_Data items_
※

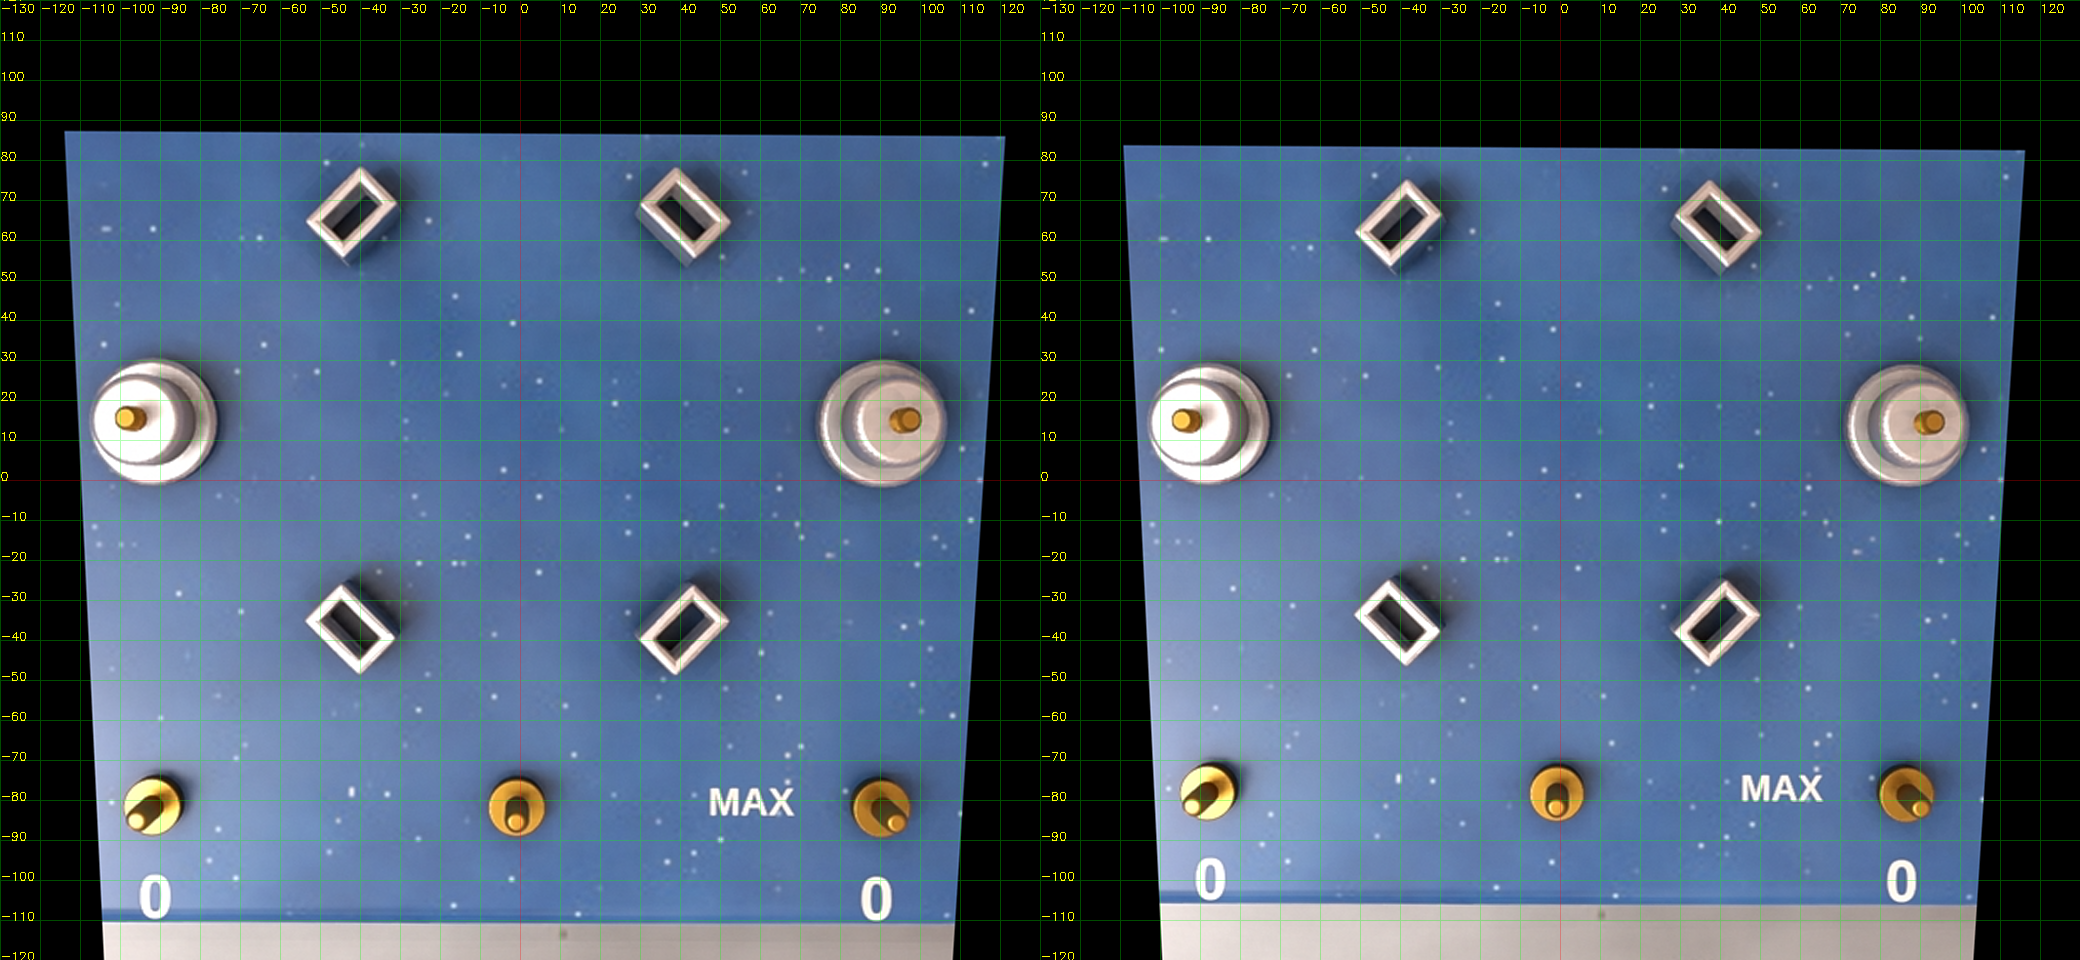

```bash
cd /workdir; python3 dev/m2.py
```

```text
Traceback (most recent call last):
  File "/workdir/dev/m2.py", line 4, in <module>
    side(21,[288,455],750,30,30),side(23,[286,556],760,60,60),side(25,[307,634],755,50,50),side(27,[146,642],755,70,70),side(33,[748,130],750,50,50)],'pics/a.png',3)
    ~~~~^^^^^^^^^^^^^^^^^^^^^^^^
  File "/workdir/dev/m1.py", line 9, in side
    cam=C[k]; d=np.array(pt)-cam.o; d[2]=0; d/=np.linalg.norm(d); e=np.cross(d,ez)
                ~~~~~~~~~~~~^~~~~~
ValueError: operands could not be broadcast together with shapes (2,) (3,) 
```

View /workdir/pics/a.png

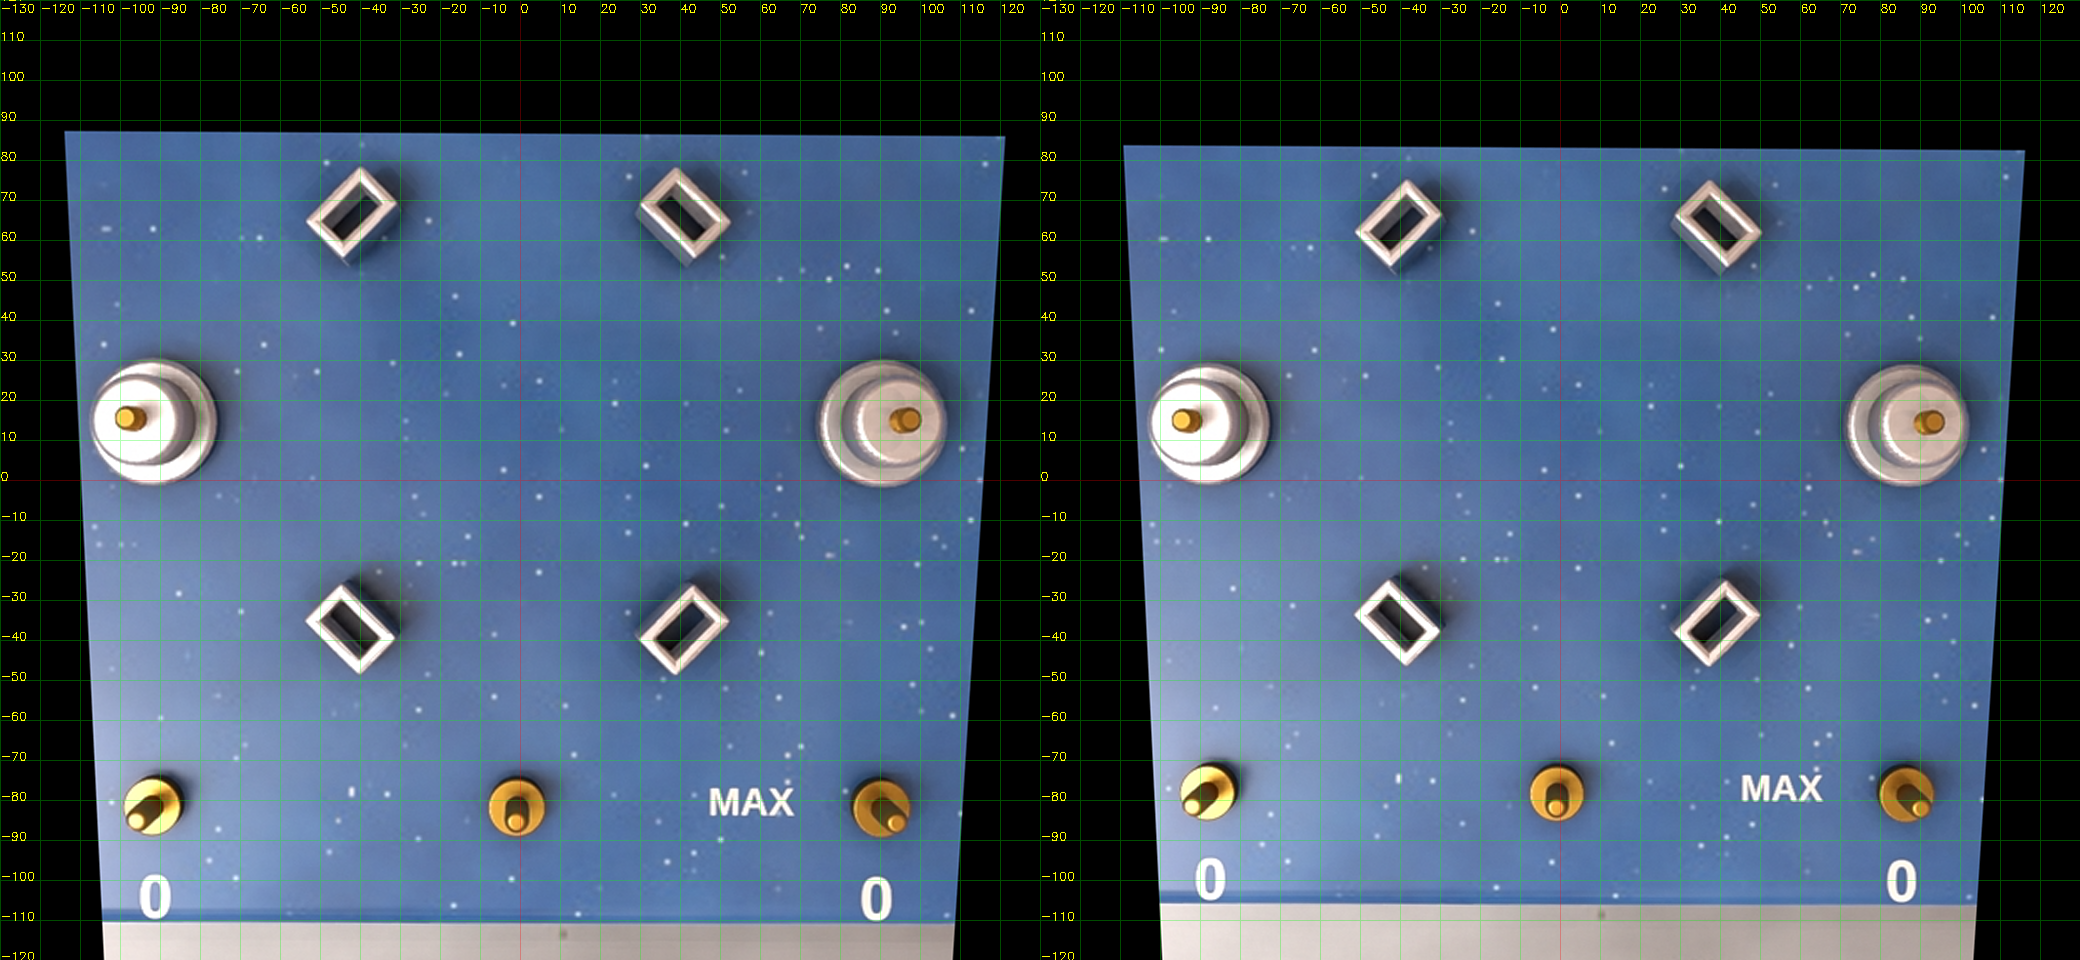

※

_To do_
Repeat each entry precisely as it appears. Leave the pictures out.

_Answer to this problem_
```bash
cd /workdir; python3 dev/m2.py
```

```text
Traceback (most recent call last):
  File "/workdir/dev/m2.py", line 4, in <module>
    side(21,[288,455],750,30,30),side(23,[286,556],760,60,60),side(25,[307,634],755,50,50),side(27,[146,642],755,70,70),side(33,[748,130],750,50,50)],'pics/a.png',3)
    ~~~~^^^^^^^^^^^^^^^^^^^^^^^^
  File "/workdir/dev/m1.py", line 9, in side
    cam=C[k]; d=np.array(pt)-cam.o; d[2]=0; d/=np.linalg.norm(d); e=np.cross(d,ez)
                ~~~~~~~~~~~~^~~~~~
ValueError: operands could not be broadcast together with shapes (2,) (3,) 
```

View /workdir/pics/a.png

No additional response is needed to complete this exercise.